Friday, May 3, 2019

Medicaid Crowding Out State Education Spending

https://www.educationnext.org/higher-ed-lower-spending-as-states-cut-back-where-has-money-gone/#

There has been a gradual decline in public financial support of higher education over the past 30 years. The average state spends $2,337 less today per full-time-equivalent college student than in 1987. This divestment has been passed on to students partly in the form of higher tuition and partly through reduced spending, both of which have been shown to negatively impact students. While the public discussion around college usually focuses on the price paid by students, recent work by economists David Deming and Chris Walters suggests that declines in the amount colleges and universities spend may have a larger impact on student outcomes.

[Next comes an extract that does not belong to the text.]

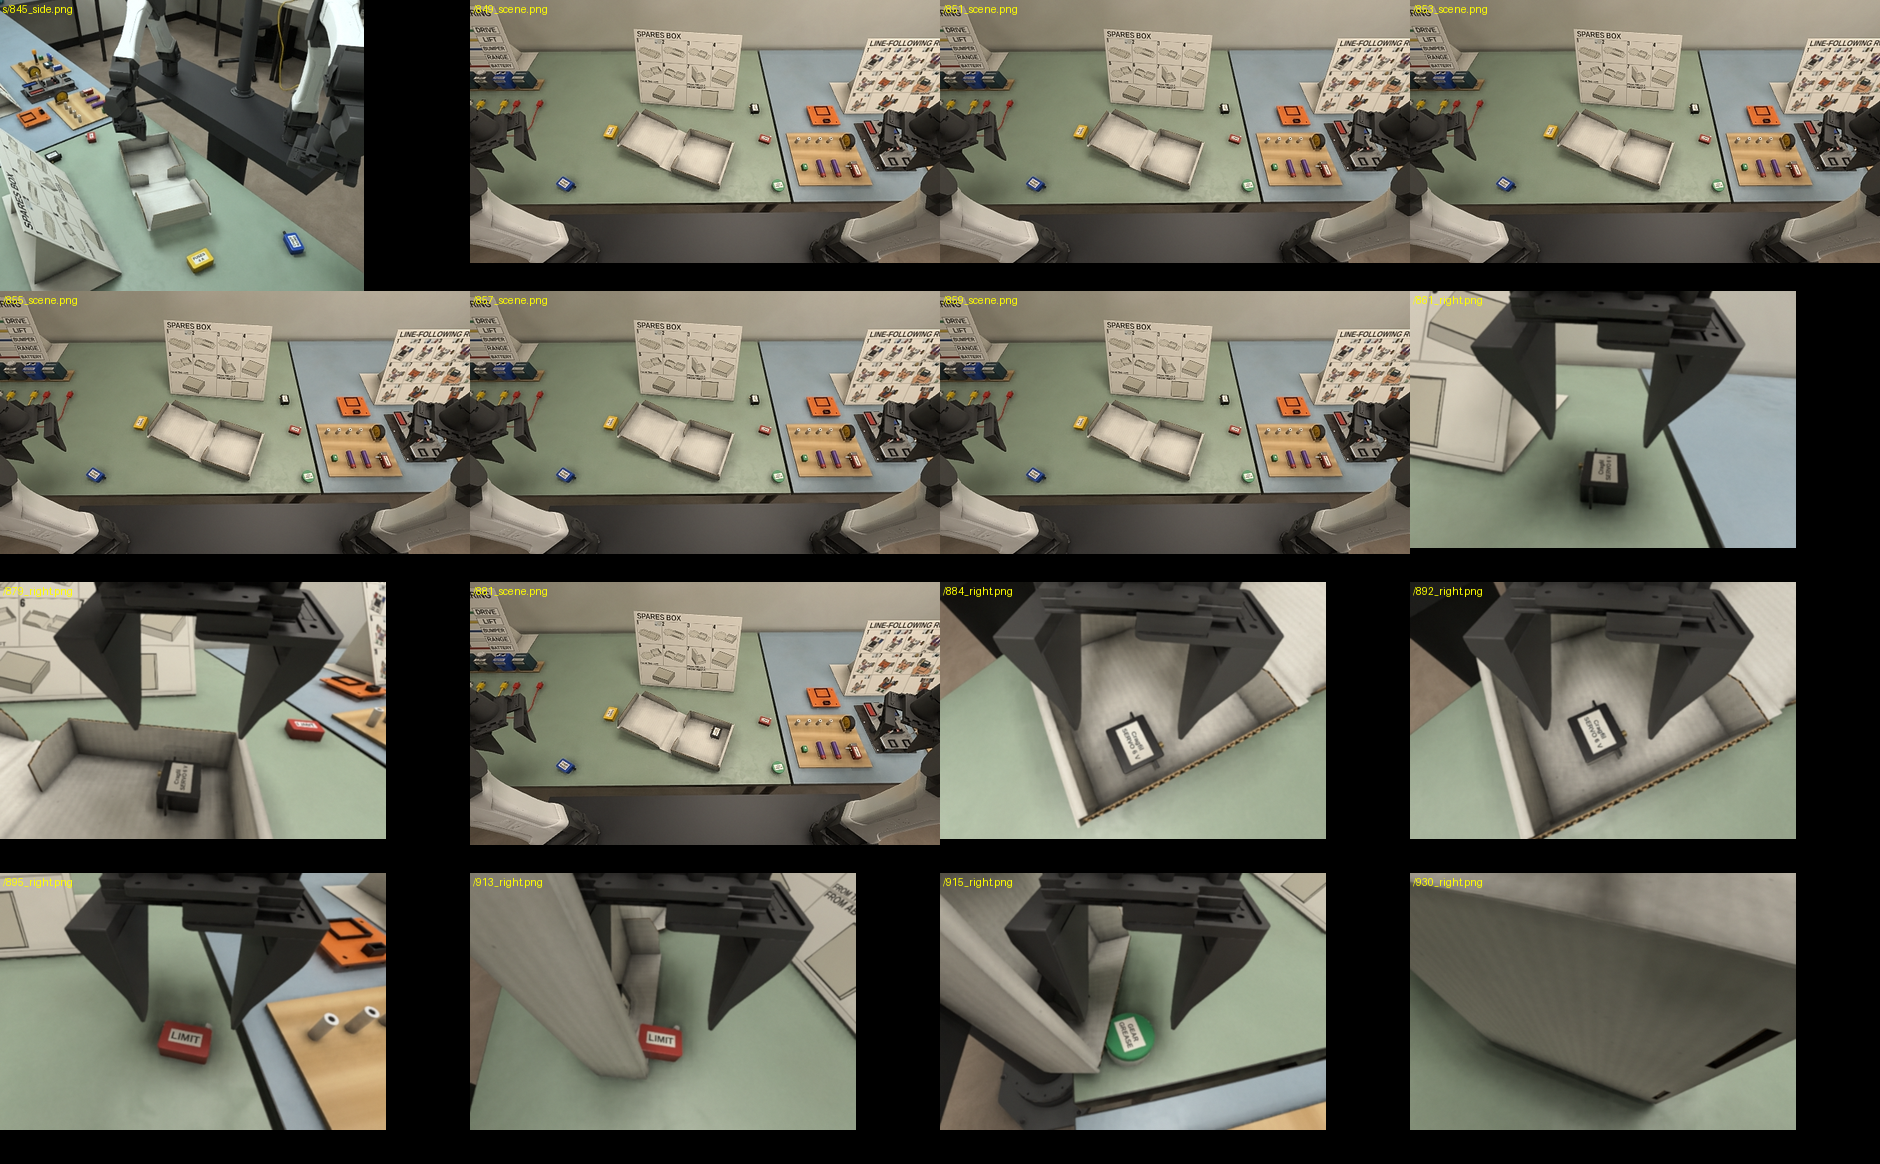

This essay asks a simple question: where did the money go? Reduced spending on higher education must go somewhere¸ and the goal of my analysis is to produce the best possible estimates of where the spending went, the degree to which changes in different categories of spending explain changes in higher-education spending per student.

In reality, there are 50 different answers to this question, but in the aggregate, states have shifted most of their former investment toward public-welfare programs, particularly Medicaid. This finding highlights the struggle state legislatures face to balance the immediate needs of today against investments in the future. Most important, it illustrates that constraining the rise of health-care costs is critical not just for those who care about health-care reform but for the public-higher-education landscape as well.